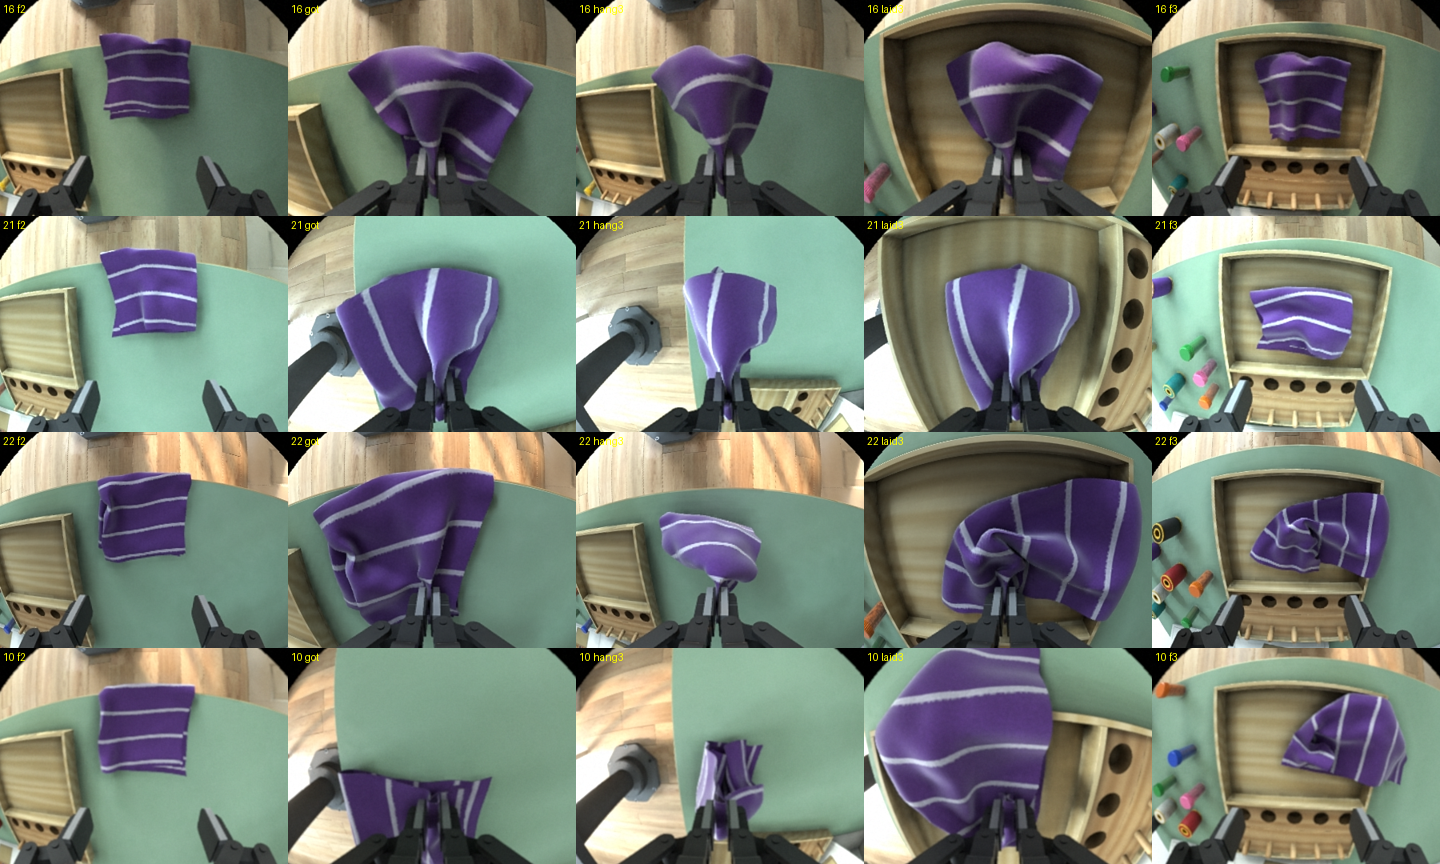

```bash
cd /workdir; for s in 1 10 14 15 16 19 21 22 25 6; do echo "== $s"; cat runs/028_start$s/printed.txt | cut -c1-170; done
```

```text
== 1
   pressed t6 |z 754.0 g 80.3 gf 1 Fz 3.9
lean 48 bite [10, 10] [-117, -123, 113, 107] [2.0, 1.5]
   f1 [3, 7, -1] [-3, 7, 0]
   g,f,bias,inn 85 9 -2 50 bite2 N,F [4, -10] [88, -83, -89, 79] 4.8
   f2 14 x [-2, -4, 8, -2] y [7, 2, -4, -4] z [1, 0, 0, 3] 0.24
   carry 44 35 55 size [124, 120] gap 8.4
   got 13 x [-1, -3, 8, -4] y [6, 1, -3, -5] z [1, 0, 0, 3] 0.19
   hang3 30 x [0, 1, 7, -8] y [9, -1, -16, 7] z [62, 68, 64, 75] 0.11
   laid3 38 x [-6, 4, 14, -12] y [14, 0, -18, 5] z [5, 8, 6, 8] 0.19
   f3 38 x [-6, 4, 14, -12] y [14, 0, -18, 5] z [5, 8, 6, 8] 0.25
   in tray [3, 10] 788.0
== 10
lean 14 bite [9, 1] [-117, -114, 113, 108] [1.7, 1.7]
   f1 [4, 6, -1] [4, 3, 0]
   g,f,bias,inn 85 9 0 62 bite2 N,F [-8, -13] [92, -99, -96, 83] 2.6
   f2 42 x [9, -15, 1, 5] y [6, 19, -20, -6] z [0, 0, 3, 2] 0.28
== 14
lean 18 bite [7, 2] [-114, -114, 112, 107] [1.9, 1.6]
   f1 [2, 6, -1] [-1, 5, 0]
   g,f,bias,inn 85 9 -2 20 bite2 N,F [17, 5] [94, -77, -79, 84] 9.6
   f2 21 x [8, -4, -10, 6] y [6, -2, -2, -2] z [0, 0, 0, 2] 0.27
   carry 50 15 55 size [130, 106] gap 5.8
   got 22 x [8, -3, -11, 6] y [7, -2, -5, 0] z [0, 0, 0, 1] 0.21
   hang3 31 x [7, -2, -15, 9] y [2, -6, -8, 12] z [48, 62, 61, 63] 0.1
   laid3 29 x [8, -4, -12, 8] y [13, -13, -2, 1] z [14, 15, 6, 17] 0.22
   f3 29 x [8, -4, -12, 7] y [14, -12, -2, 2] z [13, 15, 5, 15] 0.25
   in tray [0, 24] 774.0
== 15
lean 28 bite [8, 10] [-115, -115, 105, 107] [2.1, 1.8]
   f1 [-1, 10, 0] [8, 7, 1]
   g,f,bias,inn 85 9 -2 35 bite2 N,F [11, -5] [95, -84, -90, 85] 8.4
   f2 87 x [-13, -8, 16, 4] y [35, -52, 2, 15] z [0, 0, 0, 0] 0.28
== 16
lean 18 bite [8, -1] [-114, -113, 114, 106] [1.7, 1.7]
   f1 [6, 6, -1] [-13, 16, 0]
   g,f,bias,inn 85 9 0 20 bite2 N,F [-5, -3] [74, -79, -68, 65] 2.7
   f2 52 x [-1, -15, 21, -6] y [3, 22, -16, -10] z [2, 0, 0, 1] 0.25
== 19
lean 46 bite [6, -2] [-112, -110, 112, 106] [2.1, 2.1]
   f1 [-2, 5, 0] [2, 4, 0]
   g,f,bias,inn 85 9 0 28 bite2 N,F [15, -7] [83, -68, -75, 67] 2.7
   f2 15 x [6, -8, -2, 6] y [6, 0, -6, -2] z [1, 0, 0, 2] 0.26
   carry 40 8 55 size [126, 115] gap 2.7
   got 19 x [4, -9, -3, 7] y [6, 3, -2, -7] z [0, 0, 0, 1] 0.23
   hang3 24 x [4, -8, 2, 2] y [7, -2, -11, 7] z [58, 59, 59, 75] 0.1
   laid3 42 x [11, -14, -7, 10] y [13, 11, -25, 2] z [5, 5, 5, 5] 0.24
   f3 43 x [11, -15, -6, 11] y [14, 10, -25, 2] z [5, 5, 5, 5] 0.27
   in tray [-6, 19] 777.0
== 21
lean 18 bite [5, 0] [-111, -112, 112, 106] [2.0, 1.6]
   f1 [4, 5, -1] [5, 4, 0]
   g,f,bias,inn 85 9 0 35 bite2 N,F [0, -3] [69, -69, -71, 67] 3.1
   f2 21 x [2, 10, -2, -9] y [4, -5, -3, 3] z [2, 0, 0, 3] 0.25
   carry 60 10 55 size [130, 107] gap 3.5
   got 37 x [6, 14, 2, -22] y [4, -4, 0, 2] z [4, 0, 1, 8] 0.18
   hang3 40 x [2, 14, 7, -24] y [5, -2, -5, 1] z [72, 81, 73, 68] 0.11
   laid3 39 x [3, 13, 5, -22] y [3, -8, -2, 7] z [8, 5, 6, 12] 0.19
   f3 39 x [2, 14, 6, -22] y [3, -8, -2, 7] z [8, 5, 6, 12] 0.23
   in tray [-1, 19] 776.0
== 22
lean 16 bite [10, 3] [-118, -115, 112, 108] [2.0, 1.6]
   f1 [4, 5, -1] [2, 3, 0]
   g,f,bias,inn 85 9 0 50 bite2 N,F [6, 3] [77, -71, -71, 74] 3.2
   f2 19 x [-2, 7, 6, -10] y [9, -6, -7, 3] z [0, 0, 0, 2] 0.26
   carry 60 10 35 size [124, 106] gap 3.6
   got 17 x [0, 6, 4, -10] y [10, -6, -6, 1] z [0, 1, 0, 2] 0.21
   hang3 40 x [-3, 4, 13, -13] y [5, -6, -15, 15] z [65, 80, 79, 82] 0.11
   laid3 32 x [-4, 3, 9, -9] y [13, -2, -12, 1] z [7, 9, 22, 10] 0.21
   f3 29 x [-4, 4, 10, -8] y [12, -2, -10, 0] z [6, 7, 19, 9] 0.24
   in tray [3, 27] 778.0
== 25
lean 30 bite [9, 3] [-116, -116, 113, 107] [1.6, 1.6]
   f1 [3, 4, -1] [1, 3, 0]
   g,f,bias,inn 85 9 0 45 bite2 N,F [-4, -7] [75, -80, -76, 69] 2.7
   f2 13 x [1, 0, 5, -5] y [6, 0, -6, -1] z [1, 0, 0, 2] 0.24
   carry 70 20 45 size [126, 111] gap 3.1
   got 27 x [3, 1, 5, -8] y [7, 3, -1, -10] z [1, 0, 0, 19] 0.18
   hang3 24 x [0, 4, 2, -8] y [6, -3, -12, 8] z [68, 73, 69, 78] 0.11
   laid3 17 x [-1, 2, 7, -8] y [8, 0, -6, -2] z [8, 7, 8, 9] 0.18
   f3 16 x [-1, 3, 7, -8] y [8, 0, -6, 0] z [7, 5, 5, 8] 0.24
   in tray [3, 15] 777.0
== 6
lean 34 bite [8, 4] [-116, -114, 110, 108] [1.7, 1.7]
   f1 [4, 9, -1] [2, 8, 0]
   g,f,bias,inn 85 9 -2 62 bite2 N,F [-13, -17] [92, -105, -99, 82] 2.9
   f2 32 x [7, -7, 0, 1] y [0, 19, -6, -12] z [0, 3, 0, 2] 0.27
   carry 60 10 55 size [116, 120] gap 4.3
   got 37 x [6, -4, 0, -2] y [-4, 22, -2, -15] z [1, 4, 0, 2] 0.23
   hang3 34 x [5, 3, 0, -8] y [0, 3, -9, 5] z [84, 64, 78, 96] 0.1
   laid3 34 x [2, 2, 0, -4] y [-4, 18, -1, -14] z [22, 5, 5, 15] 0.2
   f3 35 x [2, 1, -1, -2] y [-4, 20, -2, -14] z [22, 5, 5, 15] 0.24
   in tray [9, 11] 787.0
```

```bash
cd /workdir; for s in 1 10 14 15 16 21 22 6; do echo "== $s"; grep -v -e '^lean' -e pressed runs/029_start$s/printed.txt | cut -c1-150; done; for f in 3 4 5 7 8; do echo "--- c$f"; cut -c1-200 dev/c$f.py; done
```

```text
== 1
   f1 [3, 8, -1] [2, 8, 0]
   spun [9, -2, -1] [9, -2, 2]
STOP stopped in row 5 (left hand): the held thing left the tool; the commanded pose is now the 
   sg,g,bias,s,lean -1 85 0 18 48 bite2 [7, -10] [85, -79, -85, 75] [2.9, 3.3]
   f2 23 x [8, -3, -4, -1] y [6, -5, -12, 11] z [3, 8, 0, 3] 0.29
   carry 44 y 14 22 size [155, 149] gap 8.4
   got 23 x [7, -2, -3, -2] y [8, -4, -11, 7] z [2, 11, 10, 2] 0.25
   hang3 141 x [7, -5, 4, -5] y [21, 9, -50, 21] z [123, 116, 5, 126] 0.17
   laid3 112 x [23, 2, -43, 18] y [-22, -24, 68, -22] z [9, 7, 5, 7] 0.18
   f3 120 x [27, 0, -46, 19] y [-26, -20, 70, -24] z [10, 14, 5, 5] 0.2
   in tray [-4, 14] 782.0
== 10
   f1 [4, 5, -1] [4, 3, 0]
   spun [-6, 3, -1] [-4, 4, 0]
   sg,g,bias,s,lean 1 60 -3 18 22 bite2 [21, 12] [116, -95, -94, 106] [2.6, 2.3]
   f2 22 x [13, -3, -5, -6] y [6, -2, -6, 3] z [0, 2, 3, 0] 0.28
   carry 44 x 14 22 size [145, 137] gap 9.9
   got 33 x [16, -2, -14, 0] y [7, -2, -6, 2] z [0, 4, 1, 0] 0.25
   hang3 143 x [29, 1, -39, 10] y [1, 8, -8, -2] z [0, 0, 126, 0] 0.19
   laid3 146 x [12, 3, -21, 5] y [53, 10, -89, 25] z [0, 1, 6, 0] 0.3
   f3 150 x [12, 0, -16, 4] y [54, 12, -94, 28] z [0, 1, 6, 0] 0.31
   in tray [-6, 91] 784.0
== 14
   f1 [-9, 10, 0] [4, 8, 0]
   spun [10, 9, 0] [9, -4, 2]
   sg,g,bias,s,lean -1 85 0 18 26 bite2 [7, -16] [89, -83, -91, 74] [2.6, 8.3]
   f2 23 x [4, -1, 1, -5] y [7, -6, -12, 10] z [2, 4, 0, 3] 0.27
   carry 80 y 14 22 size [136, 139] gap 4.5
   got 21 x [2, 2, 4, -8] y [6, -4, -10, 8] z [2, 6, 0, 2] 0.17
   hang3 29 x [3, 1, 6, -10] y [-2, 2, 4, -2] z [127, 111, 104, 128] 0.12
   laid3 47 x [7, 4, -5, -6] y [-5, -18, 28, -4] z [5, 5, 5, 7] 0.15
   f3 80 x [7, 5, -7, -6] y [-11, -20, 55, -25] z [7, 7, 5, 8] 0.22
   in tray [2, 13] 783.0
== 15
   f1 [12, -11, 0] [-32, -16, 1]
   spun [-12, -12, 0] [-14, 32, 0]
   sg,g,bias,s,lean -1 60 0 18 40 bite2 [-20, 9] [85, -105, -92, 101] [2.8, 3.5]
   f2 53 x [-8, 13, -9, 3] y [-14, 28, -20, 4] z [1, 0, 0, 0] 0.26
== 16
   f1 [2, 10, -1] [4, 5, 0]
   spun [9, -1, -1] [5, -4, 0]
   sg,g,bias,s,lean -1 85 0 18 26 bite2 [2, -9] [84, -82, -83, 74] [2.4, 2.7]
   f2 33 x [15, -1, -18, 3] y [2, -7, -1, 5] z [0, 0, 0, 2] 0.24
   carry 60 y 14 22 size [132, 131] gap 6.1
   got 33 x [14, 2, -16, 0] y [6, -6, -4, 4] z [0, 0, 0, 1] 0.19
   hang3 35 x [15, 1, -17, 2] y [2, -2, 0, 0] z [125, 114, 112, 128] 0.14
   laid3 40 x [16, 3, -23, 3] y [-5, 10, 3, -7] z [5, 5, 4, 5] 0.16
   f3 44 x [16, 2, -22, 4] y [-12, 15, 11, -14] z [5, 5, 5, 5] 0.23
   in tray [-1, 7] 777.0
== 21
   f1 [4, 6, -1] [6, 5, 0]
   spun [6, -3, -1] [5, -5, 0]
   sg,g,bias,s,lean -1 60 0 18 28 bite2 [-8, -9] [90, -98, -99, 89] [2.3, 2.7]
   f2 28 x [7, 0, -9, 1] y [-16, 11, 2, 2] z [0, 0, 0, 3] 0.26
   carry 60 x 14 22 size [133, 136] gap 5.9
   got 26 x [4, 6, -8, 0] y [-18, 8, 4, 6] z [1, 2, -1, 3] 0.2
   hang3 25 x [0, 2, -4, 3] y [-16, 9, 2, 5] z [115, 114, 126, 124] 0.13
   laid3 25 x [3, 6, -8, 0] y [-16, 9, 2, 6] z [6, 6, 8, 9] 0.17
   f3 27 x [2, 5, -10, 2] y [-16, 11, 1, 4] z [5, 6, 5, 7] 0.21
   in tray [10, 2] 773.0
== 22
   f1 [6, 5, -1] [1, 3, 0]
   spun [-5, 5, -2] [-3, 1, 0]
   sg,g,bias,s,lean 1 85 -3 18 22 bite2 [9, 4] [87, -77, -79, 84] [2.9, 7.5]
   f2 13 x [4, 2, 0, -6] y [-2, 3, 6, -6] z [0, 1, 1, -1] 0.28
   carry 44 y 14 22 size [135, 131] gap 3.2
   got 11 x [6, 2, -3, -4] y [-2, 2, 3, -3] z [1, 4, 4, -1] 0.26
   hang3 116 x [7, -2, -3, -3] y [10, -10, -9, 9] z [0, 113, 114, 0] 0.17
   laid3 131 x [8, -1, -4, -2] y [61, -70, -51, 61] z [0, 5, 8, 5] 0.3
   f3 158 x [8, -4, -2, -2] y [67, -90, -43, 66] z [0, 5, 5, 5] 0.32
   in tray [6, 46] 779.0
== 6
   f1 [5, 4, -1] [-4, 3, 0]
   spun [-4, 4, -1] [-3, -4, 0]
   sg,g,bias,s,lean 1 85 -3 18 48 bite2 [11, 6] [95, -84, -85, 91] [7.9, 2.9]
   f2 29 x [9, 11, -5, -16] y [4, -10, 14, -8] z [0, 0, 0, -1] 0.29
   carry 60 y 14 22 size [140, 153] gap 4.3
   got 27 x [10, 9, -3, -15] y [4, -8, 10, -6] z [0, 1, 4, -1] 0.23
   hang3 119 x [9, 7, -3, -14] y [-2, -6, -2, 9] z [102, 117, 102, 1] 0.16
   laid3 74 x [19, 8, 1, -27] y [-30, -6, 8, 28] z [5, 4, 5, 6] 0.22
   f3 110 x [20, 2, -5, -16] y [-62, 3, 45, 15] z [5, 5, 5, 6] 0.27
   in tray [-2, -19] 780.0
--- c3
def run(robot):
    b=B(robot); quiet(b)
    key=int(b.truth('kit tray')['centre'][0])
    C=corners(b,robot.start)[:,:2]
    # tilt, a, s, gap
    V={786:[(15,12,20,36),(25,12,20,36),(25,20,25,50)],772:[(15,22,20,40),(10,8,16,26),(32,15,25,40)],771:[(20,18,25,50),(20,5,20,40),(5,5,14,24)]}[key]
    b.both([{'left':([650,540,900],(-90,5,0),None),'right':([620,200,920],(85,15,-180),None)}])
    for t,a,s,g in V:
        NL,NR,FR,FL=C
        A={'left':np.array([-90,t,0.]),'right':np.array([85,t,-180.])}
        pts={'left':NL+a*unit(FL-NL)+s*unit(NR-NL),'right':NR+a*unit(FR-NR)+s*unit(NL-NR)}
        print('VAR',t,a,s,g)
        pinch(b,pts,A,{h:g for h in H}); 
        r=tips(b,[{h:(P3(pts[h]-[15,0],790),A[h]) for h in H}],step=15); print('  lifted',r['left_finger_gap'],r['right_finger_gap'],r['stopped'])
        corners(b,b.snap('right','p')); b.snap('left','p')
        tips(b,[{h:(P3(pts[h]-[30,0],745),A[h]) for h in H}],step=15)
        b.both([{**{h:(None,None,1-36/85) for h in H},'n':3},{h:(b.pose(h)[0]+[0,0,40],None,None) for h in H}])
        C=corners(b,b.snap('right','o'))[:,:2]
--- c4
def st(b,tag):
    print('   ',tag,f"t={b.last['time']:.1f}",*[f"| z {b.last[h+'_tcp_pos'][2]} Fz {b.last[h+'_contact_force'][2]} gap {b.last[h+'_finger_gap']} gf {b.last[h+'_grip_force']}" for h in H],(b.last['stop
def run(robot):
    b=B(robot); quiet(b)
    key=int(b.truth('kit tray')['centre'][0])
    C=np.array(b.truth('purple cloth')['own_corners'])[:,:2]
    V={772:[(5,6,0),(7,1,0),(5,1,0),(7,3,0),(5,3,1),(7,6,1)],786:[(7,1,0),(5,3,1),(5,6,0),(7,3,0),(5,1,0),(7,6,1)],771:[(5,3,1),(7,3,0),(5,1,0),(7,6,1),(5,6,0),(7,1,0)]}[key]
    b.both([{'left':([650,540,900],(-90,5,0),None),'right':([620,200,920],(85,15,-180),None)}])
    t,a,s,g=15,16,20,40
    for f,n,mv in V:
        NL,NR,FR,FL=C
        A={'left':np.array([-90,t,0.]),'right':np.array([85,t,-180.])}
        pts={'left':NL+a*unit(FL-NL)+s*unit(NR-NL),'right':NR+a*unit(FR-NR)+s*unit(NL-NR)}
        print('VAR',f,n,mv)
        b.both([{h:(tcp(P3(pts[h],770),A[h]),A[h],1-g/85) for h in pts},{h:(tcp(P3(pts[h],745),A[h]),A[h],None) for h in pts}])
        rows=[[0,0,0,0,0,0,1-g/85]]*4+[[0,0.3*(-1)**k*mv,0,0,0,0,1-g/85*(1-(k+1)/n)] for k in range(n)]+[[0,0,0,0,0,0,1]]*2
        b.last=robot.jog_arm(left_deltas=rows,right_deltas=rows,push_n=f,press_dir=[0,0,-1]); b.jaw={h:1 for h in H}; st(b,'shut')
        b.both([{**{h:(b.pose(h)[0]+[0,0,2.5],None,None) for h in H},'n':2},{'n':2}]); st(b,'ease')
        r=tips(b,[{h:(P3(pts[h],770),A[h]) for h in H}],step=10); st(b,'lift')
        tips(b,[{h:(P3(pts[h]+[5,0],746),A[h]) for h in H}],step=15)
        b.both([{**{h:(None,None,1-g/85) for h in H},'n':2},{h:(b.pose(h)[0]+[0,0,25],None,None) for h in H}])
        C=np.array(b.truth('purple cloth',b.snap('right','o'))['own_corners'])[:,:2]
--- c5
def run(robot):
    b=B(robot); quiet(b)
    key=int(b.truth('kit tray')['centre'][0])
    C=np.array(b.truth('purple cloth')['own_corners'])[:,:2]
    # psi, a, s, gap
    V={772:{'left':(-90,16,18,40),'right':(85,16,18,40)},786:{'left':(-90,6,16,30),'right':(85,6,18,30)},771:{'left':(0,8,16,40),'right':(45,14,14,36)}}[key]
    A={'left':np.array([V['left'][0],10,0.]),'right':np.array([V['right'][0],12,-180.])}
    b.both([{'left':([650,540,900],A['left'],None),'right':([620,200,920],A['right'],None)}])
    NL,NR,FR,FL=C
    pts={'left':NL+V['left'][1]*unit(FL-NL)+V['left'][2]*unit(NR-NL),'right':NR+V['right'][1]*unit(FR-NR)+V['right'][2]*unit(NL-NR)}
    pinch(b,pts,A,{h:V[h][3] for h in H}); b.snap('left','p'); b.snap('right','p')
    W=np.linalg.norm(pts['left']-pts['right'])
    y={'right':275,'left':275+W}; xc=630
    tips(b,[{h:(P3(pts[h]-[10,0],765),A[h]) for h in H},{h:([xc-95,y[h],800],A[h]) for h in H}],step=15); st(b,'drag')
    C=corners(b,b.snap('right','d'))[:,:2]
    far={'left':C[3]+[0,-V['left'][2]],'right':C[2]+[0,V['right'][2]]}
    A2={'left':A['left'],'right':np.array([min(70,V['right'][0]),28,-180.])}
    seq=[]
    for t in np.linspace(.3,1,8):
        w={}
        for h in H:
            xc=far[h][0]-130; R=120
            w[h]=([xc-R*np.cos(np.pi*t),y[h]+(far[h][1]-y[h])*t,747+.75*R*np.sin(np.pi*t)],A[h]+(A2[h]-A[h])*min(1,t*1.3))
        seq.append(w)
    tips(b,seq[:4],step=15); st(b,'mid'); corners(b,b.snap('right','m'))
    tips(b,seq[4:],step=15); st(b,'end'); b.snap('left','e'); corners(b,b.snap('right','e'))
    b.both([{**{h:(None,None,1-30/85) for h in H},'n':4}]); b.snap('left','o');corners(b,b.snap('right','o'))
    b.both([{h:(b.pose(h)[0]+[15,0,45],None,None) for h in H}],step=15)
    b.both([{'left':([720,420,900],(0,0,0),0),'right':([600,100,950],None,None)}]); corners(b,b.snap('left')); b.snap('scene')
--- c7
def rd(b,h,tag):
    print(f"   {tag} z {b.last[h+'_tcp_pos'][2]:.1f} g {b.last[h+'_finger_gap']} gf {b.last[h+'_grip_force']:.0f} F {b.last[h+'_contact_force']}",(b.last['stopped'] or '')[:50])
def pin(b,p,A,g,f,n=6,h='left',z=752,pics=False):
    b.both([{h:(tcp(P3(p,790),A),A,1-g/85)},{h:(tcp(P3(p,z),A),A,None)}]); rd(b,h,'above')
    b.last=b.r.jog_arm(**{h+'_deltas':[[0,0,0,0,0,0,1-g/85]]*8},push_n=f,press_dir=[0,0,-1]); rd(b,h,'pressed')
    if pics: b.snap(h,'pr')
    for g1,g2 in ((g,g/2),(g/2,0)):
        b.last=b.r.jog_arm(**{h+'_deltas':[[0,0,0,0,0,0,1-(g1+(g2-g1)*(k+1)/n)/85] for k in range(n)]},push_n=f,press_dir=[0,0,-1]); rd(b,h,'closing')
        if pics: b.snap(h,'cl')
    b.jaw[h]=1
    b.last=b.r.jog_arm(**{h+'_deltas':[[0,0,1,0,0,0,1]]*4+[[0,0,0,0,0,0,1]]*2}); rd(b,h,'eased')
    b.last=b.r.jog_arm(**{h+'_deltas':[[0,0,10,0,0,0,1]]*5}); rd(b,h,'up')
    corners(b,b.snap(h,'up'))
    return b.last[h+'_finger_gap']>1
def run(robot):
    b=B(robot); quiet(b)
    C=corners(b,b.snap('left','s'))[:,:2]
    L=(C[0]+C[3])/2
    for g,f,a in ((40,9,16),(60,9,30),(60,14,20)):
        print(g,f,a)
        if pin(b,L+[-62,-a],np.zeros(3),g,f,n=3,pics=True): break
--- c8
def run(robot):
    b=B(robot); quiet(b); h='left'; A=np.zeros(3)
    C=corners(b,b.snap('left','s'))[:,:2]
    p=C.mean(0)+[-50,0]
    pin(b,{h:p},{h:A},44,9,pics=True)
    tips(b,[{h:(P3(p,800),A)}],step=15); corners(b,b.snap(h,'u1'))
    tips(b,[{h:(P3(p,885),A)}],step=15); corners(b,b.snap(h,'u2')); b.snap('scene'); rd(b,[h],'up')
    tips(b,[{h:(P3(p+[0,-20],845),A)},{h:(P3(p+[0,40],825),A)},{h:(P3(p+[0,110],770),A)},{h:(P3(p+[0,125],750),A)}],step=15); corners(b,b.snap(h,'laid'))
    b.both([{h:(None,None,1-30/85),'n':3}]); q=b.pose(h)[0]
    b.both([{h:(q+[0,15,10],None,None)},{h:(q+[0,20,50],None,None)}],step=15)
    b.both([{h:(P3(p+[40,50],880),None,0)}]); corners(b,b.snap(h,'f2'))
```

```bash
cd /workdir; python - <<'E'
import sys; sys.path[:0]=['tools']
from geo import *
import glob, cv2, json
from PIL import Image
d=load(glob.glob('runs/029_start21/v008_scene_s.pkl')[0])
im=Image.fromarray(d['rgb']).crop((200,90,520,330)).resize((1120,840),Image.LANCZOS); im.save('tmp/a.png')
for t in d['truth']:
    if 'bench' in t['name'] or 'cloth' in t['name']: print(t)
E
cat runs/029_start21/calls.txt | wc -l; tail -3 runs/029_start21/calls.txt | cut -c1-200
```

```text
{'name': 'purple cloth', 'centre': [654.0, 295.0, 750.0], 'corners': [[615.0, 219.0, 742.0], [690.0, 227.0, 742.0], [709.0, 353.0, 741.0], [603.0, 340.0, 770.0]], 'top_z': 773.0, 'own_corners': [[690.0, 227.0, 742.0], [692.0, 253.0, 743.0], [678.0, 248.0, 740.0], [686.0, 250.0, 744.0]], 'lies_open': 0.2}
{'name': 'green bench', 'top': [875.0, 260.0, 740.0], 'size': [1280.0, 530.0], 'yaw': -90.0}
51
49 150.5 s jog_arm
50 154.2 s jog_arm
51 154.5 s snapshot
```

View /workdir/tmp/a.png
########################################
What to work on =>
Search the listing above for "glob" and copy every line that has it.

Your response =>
import glob, cv2, json
d=load(glob.glob('runs/029_start21/v008_scene_s.pkl')[0])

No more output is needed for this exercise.